Aquela voz despertou algo no interior de Sophia, pois foi essa mesma voz que lhe dissera as últimas palavras antes de perder a consciência. Palavras hostis... Uma onda intensa de fúria invadira o peito da bruxa. Naquele mesmo momento, os Maledictus Eres avançaram para cima de si, todos de uma só vez. Os movimentos ágeis de Sophia fizeram com que Helena ficasse boquiaberta, pois a bruxa desviava de todos os golpes com extrema velocidade e uma habilidade jamais contemplada pela guerreira em toda a sua existência.
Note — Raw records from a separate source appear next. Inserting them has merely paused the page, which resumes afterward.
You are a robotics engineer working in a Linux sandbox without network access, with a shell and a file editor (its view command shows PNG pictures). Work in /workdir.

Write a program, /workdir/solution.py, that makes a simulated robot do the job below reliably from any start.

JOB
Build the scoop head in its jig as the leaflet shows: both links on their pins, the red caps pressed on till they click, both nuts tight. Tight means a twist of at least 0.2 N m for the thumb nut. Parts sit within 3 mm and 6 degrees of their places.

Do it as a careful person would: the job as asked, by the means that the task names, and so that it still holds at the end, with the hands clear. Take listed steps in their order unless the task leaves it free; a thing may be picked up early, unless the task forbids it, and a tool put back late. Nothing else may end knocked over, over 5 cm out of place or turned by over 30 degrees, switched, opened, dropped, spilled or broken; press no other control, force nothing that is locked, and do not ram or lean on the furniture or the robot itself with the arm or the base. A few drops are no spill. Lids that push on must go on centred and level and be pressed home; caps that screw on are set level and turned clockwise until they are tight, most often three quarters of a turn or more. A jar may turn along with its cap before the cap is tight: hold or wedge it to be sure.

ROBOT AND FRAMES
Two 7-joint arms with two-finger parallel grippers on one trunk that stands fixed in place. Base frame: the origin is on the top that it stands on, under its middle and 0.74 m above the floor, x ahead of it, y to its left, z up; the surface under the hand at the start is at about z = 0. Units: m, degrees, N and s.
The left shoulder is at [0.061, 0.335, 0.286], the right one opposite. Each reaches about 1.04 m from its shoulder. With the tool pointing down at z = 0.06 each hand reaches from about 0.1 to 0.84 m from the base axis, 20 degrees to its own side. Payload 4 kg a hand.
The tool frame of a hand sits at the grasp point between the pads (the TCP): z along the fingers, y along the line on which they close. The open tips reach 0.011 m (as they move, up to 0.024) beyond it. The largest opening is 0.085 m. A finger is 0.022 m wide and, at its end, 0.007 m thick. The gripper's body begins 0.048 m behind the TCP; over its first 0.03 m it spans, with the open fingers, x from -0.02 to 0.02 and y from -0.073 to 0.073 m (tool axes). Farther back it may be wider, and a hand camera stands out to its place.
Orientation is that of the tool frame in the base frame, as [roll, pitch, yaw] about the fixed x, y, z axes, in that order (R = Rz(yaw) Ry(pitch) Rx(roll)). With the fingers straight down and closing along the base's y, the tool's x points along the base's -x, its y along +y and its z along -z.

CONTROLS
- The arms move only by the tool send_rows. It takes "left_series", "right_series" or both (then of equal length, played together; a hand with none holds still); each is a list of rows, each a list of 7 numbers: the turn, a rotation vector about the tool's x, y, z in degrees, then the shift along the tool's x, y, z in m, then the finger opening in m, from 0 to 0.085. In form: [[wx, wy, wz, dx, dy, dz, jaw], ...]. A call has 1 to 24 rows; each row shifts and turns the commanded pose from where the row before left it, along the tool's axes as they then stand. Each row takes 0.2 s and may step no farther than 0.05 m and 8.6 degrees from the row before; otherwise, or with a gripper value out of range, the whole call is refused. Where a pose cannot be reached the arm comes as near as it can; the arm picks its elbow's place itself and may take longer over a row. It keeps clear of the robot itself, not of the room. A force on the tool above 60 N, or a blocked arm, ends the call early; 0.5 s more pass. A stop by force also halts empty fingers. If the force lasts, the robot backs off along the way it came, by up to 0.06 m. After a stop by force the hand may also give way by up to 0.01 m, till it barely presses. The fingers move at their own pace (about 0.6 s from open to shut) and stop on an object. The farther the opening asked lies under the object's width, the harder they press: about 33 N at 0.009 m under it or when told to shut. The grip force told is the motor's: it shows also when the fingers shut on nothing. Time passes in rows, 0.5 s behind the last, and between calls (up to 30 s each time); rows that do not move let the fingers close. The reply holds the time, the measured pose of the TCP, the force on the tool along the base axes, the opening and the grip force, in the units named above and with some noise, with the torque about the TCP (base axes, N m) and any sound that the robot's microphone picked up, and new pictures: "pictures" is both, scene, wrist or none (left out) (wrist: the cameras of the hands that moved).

Um dos Maledictus, com um ataque por trás, tentou enfiar uma faca em sua costela, mas antes que ela tocasse o seu corpo, a lâmina se quebrou e o servo da escuridão foi lançado para longe. Esquivara-se de outro e o lançara contra a própria cabana. Em seguida um soco tentou atingi-la, mas ela se abaixou. Persistente, o mesmo Maledictus tentou esfaqueá-la, mas ela segurou um de seus braços e o quebrou, e quando ele se ajoelhou ao chão, a bruxa arrancou-lhe o coração com apenas uma de suas mãos. Um dos servos agarrou seu pescoço, mas ela, segurando a mão que lhe agarrara, passou por debaixo de suas costelas, imobilizando-o por trás, pelo pescoço. Em seguida o quebrou. Já chega, pensou a bruxa. Estava cansada, resolveu dar um basta em tudo aquilo.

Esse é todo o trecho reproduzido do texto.